Clamping his lips together, "No," he said with a sigh. "But we can find out. And what Chelsea's sign is too," he reassured, "If you want?" he concluded.

"Yes! Yes, Daddy. I do want," Katie replied.

) (

Talk turned to that of shooting stars versus rising stars while the couple prepared for bed. Julia attempted to tell a joke, saying, "And then there are of course, rising stars."

"Now you're just being ridiculous Mrs. Murdoch," her husband scolded, "These stars, or meteors really, go across the sky, down through the sky. The only way that stars rise is due to Earth's rotation, like the star closest to us, our Sun, stars rise and set too."

She sighed, defeated. "Well, I guess people then, will have to be our rising stars – like Hattie Carter showing off her lovely legs to musician Buddy Duncan's new Ragtime beat… those artist types always having all the fun." Being the one in their relationship who spices up their love-life, Julia suddenly had a wicked and lustful idea!

She had William bring up her Victrola and she put on one of her Ragtime records, and she danced for him. She sat William Henry Murdoch down on her vanity chair, and she swung, and dipped, and shoed off her luscious flesh to him. How beautiful he was watching her.

In his mind, he had a flash, of being just about to marry her, and letting himself just feel it, alive in his body, soupy in his head, stirring in his trousers, as Bat Masterson's exotic and sensual dancer wiggled and jiggled before him, just as this delicious woman was doing for him now.

The record finished, and Julia lifted the needle and turned off the player.
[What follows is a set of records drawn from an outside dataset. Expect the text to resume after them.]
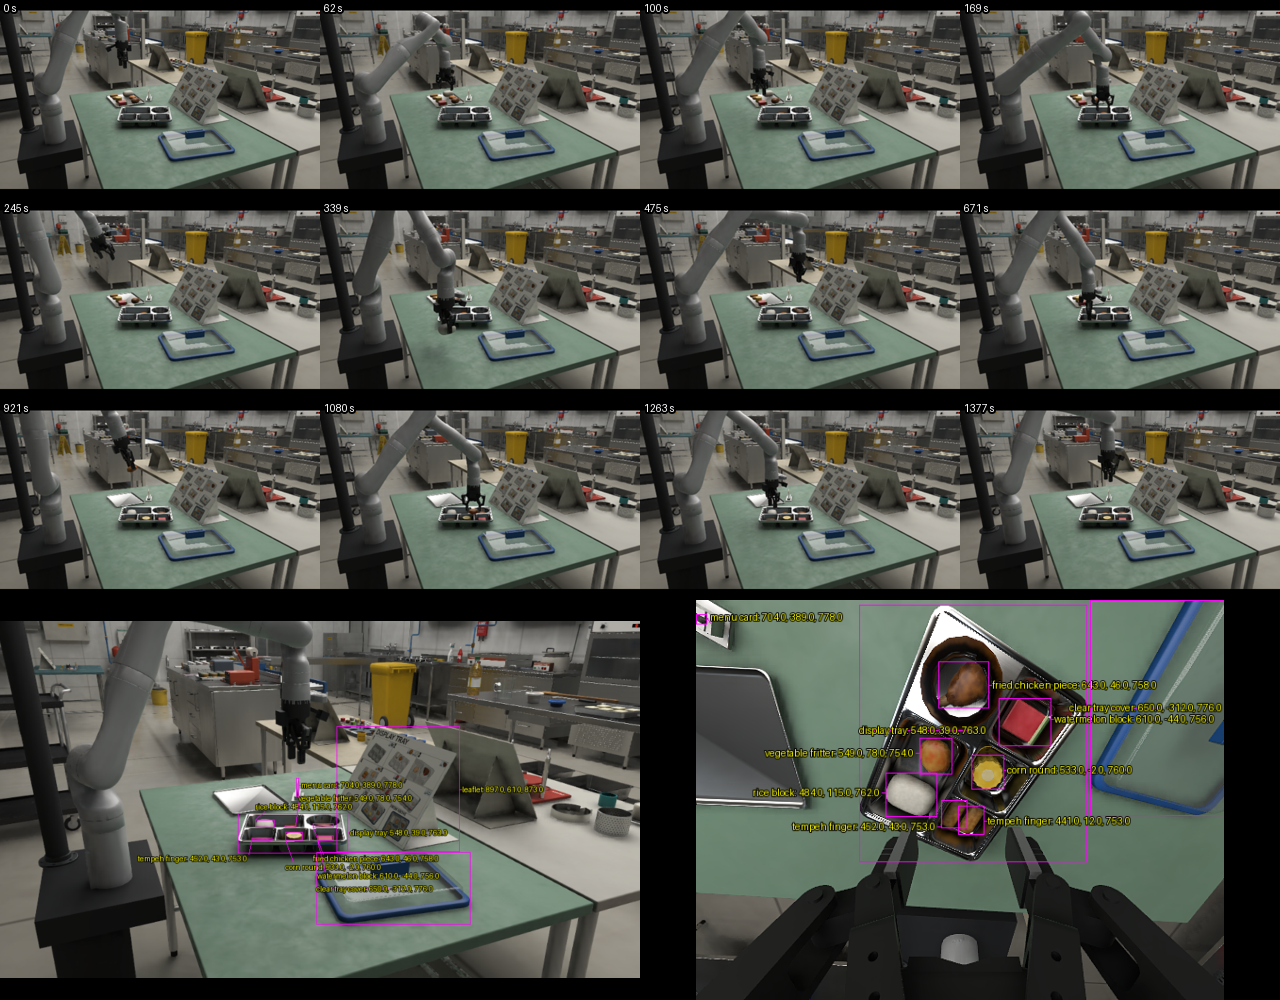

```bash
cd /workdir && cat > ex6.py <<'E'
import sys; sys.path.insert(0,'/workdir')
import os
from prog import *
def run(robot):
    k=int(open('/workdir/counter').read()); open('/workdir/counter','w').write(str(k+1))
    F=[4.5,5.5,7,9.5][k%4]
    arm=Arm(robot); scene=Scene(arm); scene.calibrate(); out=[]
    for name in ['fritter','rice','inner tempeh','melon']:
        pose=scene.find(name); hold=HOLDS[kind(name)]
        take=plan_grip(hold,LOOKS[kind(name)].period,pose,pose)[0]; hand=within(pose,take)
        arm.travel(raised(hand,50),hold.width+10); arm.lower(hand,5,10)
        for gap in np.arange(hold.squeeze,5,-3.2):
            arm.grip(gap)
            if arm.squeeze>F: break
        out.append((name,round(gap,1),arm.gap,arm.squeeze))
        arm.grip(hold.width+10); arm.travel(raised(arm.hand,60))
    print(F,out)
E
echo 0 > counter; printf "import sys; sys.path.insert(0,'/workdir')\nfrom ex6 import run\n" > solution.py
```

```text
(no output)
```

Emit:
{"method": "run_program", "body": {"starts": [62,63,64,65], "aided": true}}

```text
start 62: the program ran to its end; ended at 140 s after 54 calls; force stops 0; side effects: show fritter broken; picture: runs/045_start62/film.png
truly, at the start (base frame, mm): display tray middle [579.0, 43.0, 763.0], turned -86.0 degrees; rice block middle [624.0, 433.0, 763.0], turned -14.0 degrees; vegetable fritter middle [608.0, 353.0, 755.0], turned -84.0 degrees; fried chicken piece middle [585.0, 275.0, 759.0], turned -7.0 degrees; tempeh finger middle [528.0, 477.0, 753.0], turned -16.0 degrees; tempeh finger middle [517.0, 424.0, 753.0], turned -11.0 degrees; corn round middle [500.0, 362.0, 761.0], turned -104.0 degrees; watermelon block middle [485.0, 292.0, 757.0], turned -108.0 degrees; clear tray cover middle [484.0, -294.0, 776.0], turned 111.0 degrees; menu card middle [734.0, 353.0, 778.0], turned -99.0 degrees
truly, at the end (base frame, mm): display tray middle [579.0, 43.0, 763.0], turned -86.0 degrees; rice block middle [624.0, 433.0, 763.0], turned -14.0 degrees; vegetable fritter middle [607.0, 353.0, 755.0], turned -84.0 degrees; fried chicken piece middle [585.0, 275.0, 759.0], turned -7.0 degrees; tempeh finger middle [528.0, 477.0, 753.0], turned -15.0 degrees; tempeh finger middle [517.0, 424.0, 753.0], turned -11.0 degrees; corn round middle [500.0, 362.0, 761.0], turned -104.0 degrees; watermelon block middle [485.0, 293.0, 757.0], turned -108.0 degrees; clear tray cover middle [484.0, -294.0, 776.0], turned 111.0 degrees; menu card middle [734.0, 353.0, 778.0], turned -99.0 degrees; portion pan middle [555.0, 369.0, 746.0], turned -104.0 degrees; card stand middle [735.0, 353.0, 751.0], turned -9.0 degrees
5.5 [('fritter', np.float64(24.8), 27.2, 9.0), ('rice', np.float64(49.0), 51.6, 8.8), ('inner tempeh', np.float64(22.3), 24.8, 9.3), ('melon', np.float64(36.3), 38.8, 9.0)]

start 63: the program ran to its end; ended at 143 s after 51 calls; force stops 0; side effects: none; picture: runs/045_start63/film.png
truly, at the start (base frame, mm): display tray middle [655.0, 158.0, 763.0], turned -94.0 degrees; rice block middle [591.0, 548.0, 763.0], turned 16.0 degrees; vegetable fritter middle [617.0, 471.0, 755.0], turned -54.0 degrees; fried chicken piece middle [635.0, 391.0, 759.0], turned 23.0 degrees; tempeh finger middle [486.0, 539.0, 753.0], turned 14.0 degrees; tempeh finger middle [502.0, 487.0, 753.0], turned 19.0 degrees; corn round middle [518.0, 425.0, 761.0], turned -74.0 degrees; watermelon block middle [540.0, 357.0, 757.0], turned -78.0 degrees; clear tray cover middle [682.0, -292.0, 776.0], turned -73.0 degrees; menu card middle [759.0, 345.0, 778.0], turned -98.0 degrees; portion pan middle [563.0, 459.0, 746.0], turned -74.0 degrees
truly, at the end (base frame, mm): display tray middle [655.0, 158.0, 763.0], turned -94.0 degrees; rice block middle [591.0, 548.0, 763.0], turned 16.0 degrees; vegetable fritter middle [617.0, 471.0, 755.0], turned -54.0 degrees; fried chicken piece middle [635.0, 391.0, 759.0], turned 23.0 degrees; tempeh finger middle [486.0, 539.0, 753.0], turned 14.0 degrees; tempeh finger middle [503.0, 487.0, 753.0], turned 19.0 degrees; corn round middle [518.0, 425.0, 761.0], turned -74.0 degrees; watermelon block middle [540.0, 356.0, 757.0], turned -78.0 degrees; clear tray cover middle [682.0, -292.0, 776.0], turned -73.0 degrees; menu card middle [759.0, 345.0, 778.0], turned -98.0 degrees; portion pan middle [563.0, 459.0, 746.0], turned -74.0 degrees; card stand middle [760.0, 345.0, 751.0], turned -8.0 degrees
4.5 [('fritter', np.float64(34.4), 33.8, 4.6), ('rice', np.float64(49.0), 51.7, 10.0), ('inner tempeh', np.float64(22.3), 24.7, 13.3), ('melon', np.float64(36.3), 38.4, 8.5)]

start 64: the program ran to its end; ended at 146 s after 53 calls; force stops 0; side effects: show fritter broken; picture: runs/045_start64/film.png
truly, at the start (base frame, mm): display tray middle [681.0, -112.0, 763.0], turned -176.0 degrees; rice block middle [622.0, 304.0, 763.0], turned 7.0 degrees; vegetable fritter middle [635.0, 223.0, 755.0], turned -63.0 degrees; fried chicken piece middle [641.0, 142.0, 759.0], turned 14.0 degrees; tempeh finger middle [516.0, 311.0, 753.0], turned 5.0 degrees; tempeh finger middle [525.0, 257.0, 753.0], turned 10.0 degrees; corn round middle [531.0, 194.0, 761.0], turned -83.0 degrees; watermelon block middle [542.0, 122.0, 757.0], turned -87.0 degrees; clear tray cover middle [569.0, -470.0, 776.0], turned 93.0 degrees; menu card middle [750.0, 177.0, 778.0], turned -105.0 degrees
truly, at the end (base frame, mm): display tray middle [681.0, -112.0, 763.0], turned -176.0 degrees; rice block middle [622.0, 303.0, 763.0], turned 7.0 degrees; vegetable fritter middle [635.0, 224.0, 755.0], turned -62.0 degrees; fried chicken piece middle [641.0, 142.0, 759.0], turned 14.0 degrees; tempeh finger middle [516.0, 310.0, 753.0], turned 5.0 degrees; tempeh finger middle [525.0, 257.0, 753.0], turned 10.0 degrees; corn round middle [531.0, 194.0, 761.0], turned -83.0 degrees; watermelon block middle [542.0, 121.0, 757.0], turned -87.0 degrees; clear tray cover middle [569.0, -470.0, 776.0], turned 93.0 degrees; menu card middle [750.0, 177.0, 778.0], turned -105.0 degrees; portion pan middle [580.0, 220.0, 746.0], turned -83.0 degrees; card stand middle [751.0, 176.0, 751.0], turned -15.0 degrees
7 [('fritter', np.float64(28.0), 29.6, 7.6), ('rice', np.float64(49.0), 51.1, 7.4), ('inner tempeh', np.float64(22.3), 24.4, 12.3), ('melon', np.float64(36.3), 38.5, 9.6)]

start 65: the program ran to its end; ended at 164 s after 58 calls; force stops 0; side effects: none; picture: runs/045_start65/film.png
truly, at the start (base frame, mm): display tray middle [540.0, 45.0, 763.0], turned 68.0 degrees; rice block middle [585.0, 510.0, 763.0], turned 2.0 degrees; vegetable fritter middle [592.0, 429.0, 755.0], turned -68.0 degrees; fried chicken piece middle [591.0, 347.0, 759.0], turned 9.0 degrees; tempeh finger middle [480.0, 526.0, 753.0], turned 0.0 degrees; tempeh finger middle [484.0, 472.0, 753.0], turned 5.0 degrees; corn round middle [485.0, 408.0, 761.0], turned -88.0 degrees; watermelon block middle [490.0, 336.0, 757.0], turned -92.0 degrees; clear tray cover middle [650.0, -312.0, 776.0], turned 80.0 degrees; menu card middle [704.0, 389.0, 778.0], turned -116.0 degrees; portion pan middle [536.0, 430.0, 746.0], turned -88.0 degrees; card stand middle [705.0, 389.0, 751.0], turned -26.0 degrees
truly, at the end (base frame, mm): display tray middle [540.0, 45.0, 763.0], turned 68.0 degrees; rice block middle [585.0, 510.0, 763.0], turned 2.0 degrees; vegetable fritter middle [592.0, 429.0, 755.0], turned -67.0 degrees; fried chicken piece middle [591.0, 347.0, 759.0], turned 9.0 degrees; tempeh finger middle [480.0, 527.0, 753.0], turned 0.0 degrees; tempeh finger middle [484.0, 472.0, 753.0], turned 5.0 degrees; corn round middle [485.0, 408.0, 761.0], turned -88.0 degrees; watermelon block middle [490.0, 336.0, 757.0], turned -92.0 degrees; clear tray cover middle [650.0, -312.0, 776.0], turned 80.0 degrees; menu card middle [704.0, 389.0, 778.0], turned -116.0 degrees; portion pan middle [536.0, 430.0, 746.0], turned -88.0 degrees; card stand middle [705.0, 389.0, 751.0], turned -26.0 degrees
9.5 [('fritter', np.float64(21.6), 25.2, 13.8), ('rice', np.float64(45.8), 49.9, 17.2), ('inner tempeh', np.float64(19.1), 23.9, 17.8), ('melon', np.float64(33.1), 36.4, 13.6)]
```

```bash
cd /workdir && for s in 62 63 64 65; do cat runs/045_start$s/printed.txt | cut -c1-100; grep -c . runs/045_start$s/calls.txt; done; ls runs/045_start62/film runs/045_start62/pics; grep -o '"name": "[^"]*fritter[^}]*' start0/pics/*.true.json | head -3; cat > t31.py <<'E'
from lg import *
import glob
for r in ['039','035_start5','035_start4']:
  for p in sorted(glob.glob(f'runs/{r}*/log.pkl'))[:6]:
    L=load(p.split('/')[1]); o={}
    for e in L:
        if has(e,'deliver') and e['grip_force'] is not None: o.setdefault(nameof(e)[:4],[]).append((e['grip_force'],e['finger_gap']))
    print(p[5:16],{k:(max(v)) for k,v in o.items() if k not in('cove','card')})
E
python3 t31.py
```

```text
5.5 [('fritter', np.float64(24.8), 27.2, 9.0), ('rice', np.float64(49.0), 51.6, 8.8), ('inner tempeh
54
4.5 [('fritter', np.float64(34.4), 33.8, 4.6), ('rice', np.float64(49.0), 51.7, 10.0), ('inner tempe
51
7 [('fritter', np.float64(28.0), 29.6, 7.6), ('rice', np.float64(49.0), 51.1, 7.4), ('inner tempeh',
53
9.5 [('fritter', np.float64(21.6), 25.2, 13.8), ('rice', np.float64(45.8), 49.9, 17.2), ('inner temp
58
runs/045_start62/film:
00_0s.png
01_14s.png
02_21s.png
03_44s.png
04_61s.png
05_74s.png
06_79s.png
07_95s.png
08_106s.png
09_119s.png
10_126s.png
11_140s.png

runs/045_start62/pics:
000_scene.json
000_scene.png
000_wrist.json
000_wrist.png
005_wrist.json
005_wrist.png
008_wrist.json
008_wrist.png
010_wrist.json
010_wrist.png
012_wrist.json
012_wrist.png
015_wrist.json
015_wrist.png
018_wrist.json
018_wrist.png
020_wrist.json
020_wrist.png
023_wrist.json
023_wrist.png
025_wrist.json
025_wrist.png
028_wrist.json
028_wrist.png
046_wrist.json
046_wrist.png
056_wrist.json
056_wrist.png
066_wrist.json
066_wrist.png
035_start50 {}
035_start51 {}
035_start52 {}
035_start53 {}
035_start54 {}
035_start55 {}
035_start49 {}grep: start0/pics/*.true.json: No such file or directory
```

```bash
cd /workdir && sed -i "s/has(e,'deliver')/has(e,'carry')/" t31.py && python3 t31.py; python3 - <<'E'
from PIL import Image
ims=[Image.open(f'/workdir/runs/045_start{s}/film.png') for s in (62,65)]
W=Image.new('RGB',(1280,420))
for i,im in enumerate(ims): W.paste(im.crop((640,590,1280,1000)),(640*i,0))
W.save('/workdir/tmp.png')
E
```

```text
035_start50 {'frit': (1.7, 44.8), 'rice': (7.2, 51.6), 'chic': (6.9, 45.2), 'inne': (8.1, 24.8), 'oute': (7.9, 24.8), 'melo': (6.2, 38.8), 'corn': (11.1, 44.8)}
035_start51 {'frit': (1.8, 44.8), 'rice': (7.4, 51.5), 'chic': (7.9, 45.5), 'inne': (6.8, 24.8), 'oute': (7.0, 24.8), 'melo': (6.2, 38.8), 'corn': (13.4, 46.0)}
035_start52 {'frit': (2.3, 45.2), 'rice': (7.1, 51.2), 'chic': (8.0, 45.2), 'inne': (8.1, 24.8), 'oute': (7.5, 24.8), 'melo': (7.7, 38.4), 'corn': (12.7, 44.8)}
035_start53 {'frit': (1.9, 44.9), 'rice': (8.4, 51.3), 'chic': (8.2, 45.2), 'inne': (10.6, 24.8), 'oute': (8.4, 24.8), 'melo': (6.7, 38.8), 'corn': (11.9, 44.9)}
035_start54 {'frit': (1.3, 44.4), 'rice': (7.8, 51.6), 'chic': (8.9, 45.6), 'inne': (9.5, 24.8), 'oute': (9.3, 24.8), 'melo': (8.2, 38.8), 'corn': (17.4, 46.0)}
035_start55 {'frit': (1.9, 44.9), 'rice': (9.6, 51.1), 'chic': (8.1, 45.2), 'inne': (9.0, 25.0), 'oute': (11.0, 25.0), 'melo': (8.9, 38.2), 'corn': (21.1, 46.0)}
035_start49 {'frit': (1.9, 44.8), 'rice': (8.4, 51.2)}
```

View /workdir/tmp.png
She approached him, hot and out of breath, and aroused, and leaned her bottom on the vanity top next to him. She waited.

William's mind wandered, and he thought of the case, and imagined again, falling from the bottom of the plane – and then right away, being shot out of a cannon, and he didn't think, he just said, "You know, our case is much like our debate about stars. Either Schiergen was shot out of a cannon – a shooting star… or he fell from a plane – a falling star. I mean in this case, there was only one right answer… unlike in the case of the stars in the sky…"

He stopped abruptly, noticing the look his wife was giving him. He was unable to decipher its meaning… annoyed, surprised, impressed?

"William," she said, flabbergasted that that was what was on his mind after she had just danced for him(!), and amazed at the tenacity at which he sought after solutions to the problems he was confronted with on his cases, and she worried that he would have trouble letting go of a case that they had clearly been ordered – by the Prime Minister of Canada – to forget about. She would address her concerns, flashes of her fears of losing him flaring up as the most important of all.

"Meyers… the Prime Minister, they distinctly told us – YOU, William – to drop the case, to stop working on the case." She held his eyes, waiting for him to acquiesce.

He sighed, his face wrinkling and admitting to the difficulty he was having in doing what he was supposed to do.

"Perhaps I can help you with this particular endeavor…" his sexy wife said.

She stepped close, her eyes fixed to his, and pulled her nightgown up high. Then, a long, supple leg over him, she sat in his lap.

"It seems my husband has a one-track mind," she teased, her voice sultry, her naked bottom delighting in the rise she was getting out of him.

William cleared his throat, the scent of her floating into him, spinning and whirling his brain into soup. He would need to speak, for words were evaporating away. "It could be argued that your husband has, at least, a two-track…" her lips stopped his words, never to finish his sentence. He would not complain, he would not remember…

The Murdoch's made stormy, steamy love in the chair of Julia's vanity that starry night – both seeing stars. Oh, and they would need another copper and yellow rose.